Another propagandist with a rising profile is Susan Molinari, the onetime CBS News personality who appears regularly on news shows like "Hardball" and "Capitol Report." As she bloviates from the right about Social Security or the fake newsman Jeff Gannon, she is invariably described as "a former Republican Congresswoman" or a "CNBC political analyst." But her actual current jobs remain mysteriously unmentioned: C.E.O. of the Washington Group, Ketchum's lobbying firm, and president of Ketchum Public Affairs. Were the Ketchum link disclosed, perhaps some real NBC reporter might find the nerve to ask her what other Karen Ryans and Armstrong Williamses might be on the Ketchum payroll. Or not.
The Bush propagandists have been successful at many tasks, from fomenting the canard that Iraqis attacked on 9/11 to deflecting moral outrage from Abu Ghraib and toward indecency as defined by its Federal Communications Commission. But Social Security may be a bridge too far even for propaganda machinery of this heft. Polls find that an ever-increasing majority of the country rejects the idea of letting Wall Street get its hands on its retirement savings.
Americans do have short memories, but it's the administration's bad luck that not just Kenny Boy but a whole brigade of bubble plutocrats have lately been yanked back into the spotlight by their legal travails: WorldCom's Bernard J. Ebbers, Tyco's L. Dennis Kozlowski, HealthSouth's Richard M. Scrushy, Global Crossing's Gary Winnick. No one is glad to see them. The public knows that the economy has not fully mended, and that there remain different economic rules for insiders than for the panelists drafted for the presidential Social Security roadshow. The new bankruptcy bill embraced this month by Republicans and Democrats alike throws Americans paying usurious credit-card interest to the wolves even as wealthy debtors remain protected.
You can catch the public mood in the reaction to Martha Stewart's homecoming. Despite the news media's heavy-breathing efforts to hype her emergence from jail as the heartwarming comeback of a born-again humanitarian, the bottom line shows that few in the audience are buying it. The Martha Stewart Omnimedia stock price started tumbling the moment she was back on camera, in line with the cratered circulation and ad sales of her magazine. Handing out hot cocoa to reporters at her Bedford, N.Y., estate did not turn the tide, and her spinoff of "The Apprentice" may be arriving just as the country is getting sick of C.E.O.'s again. Coincidentally or not, ratings for the existing "Apprentice" are off in tandem with the filing for bankruptcy protection by Donald Trump's casino empire, the saturation coverage of his lavish nuptials and the introduction of a Trump fragrance.

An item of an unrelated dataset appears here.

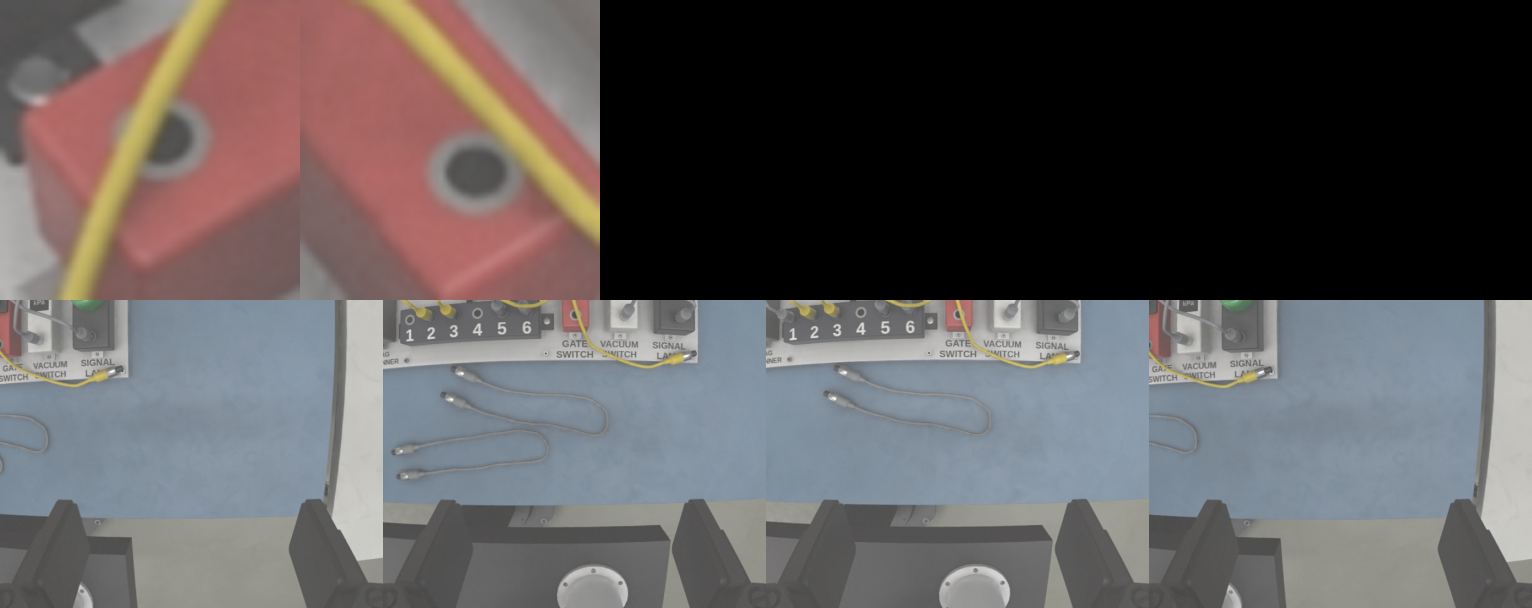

It's against this backdrop that the returning Mr. Lay - completely unrepentant, still purporting on "60 Minutes" that he's an innocent victim of others - could be the Democrats' new best friend. A Texas tycoon who helped create the political career of George W. Bush only to be discarded when scandal struck has re-emerged at just the precise moment when he might do his old buddy the most harm.